During the 1600’s, brewing came to Brick Lane. One of the first recorded brewers located here was Joseph Truman in 1683 who went on to create what is now known as the Old Truman Brewery, formerly the Black Eagle Brewery. The brewery buildings have now been redeveloped and are home to over 250 businesses from art galleries to retail shops and restaurants. The huge brewery chimney still remains erected to this day. Just walking around Brick Lane you find out information about the history of the area, for example one of the buildings used to be home to the anti-slavery campaigner Sir Thomas Fowell Buxton. On the same wall of the building you can also find present day street art, of which Brick Lane is filled with and is a notable attraction for tourists as well as residents.
The master weavers were based in Spitalfields in the 17th Century, whilst refugees from there spread to Brick Lane which eventually became a centre for weaving, tailoring and the clothing industry as the many semi and unskilled immigrants provided useful labour. Even in present day, clothing is the main attraction for people visiting Brick Lane. There’s an abundance of vintage clothing shops and markets which have been one of the reasons this part of East London has gathered a reputation in the past few years for it’s interesting and at times unusual street style.
Other attractions in Brick Lane include the Bagel Shop, which is famous for producing the best bagels and almost always has queues leading outside of the shop, and the nightlife. Speaking to a student who often goes to bars in and around Brick Lane in the evenings, I was told that it gets really busy; especially with lots of students, and that the atmosphere is one of a kind.
The three items I’ve found around our chosen area include a shirt, a book and a toy. The shirt I found in a vintage store called Beyond Retro, made of cotton and denim; it has a pattern of the American Flag’s stars and stripes. The denim and coloured areas are faded slightly which gives it a nostalgic feeling of summer. Being in a vintage store, it makes the shirt a bit more ‘special’ than being found in a regular high street/department store because you know that it has a history to it and you won’t be able to find it anywhere else.
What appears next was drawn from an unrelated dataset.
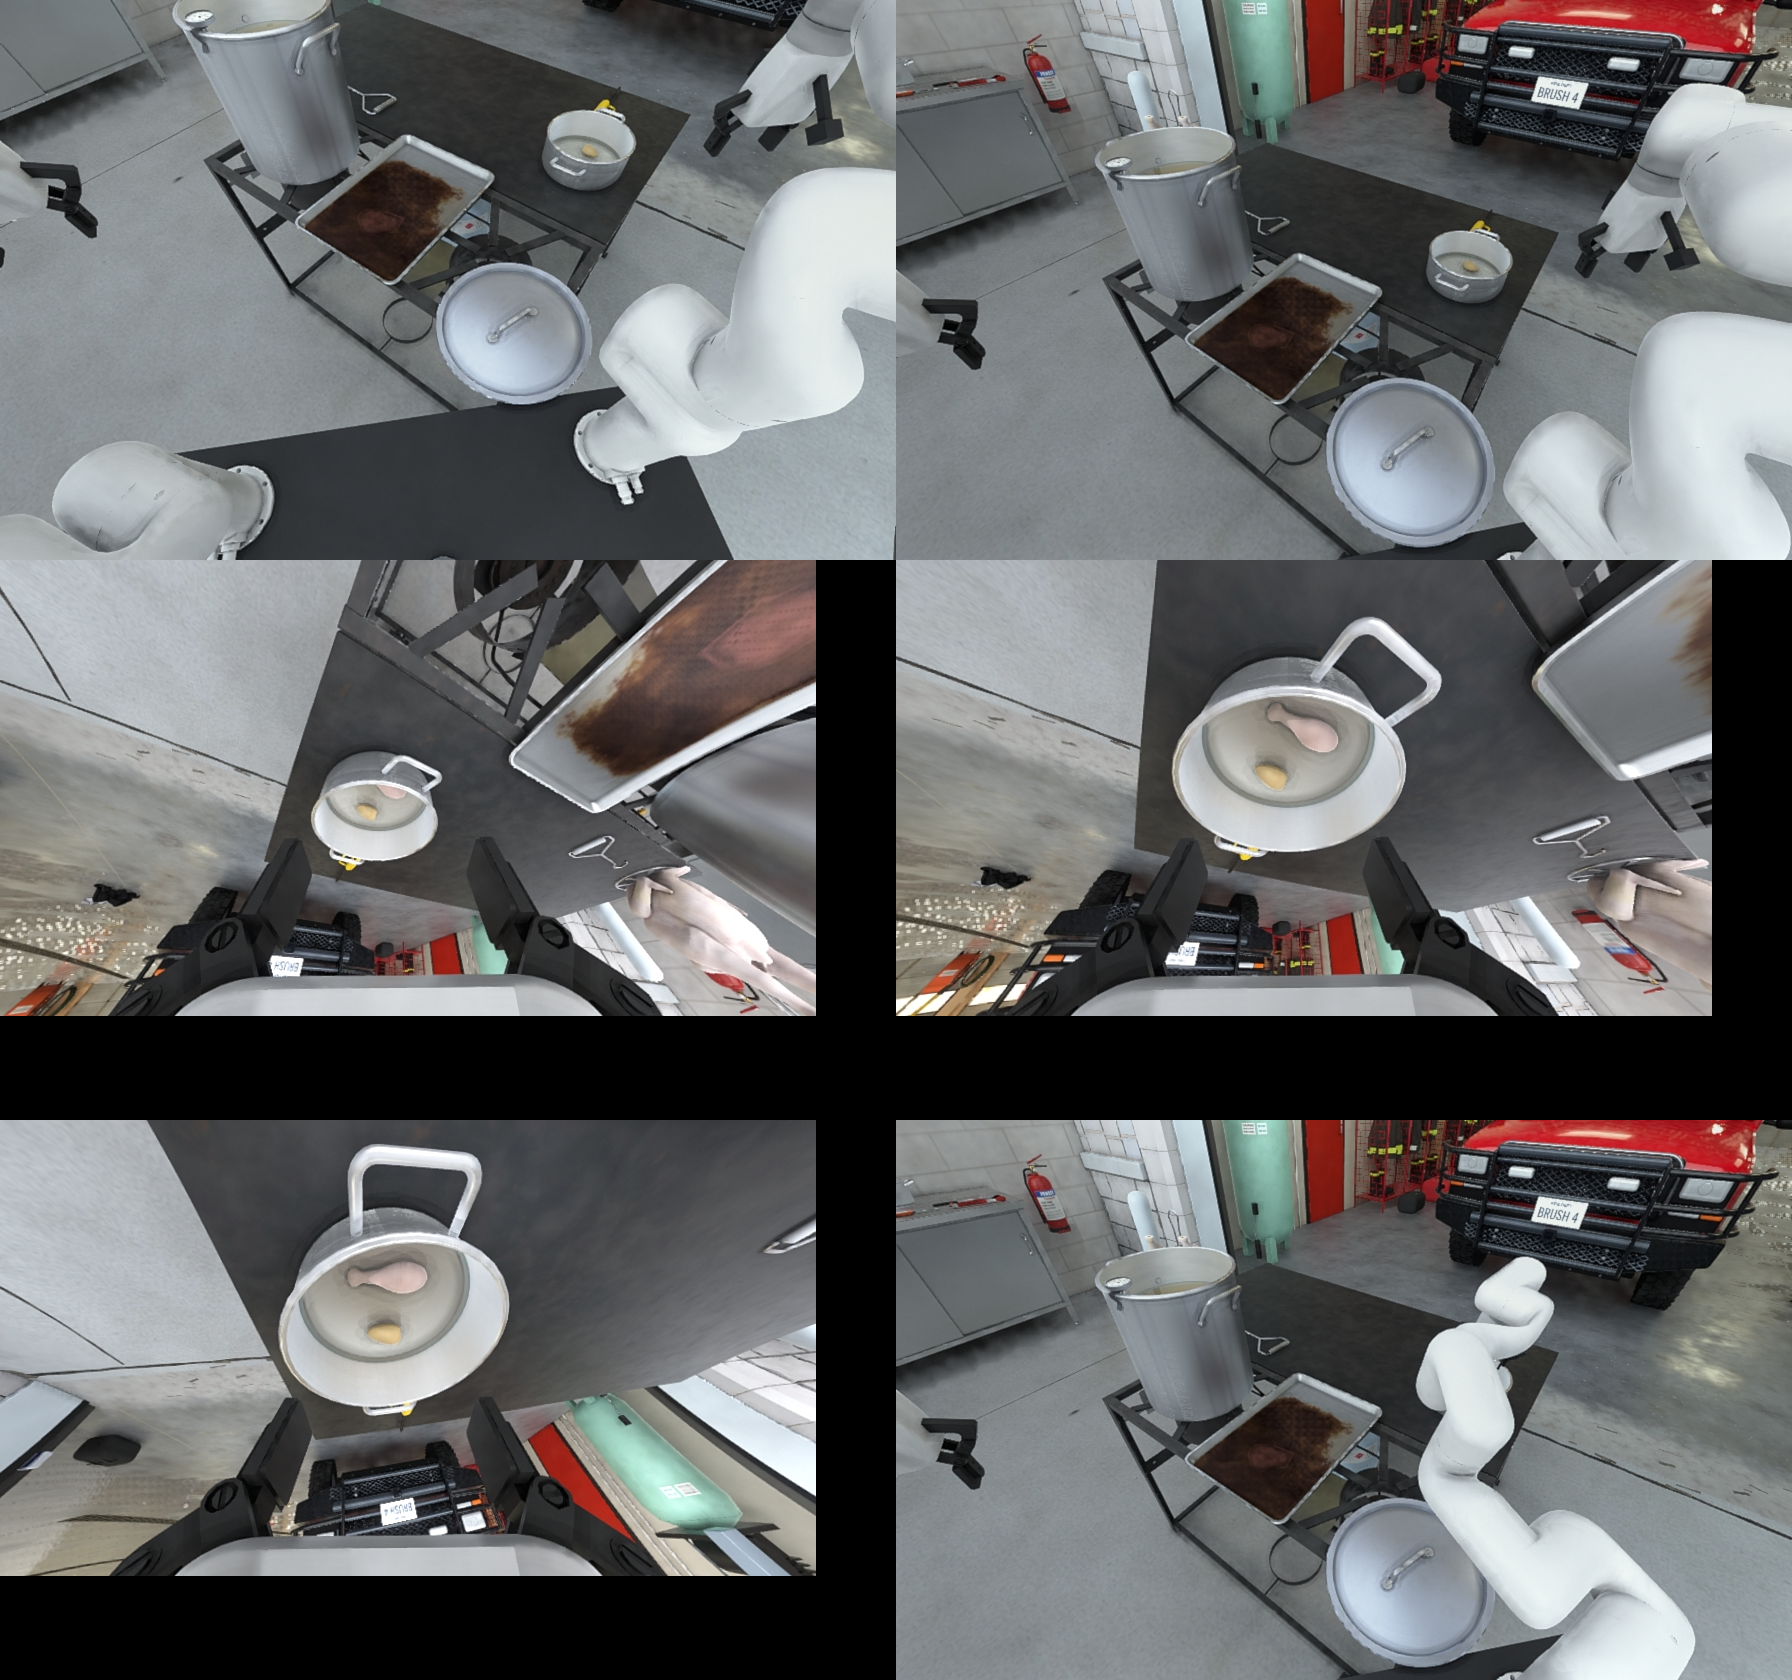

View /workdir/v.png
My next object is a book I bought from Spitalfield Market for only £1. It is a hardback copy of Treasure Island by Robert Louis Stevenson and it feels and smells very old. There isn’t a publishing date but I researched the publishing company, Cassell and Company LTD (http://booksandwriters.co.uk/writer/C/cassell--co-ltd.asp) which was founded in 1848, and although it doesn’t specify, it says they reprinted classic works in stiff covers or cloth bound between 1881-1890, So I’m guessing that this copy of Treasure Island was published around that time. I ‘m always fascinated by old objects and the idea that so many people have used/held/enjoyed the same thing from complete different lives and backgrounds. On the first page it has writing of the names of people it’s belonged to in the past – ‘Eddie Bell Form I4’ and ‘E.U.Miles’, which both seem to be written a very long time ago. I’m surprised this was only £1 from the market, if you put in a museum or gallery behind some glass, it would become a priceless bit of history.
My final object was something I came across in the Museum of Childhood in Bethnal Green. It was a clockwork mechanism that made two doll-like figures appear to dance, I was intrigued by how it was crafted but also the fact that it could be deemed as racist. If this was on a shelf not in a museum but in a shop, it would probably be taken down due to causing racial offence as it was based on the black slaves in the USA, who were exploited for the sake of entertainment.